In the spirit of ending the day of ambiguity, the committee voted 4-0 to send out CD copies of “What’s So Dangerous About the Emerging Church,” by John McArthur, to every Missouri Baptist pastor and director of missions. Another McArthur CD on the sufficiency of Scripture will be mailed to MBC ministry specialist staff and Executive Board members. The motion did not include a cost cap, but it is expected that the MBC would spend no more than $2,500 on the project.
The position statement/set of guidelines that was approved March 15 was not changed in the April 16 meeting. Tolliver’s first impression of the document was that it is “something they (MBC staffers) can work with, and I don’t see it being a big problem.” Knight, who noted that Tolliver’s presence in the meeting was “refreshing,” clearly views the committee’s work on the four-page document as largely complete.
“I can’t imagine it being tweaked anymore, but we’ll go from here,” he said. “It’s workable. It’s accountable.”
The ad hoc committee was formed following a motion made during the MBC’s annual meeting in Cape Girardeau in October. The motion was referred to the Committee on Order of Business which recommended to the Convention that the motion be referred to the Executive Board where Chairman Mike Green, pastor, Calvary Baptist Church, Republic, established the committee which is to bring a report to the Executive Board in July.

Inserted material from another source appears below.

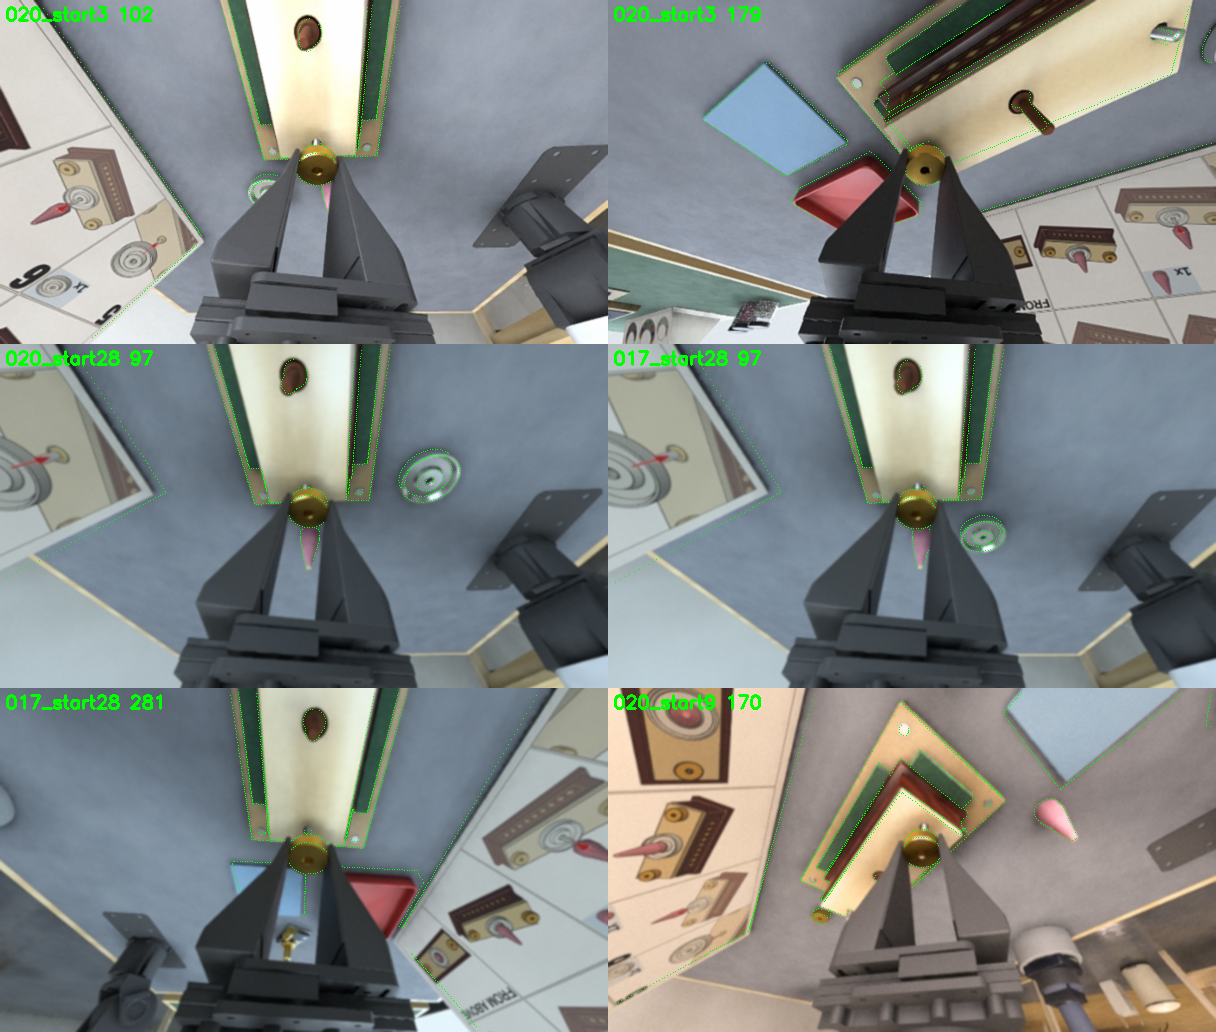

The committee is charged with reviewing the theological soundness of all relationships the MBC staff has with the various ministries. The new guidelines, if adopted, will apply only to MBC staff; they are not meant to come into conflict with the autonomy of local churches and will not apply to MBC churches or missions.
Committee Member David McAlpin, pastor, First Baptist Church, Harvester, in St. Charles, was ill April 16 and did not attend the meeting.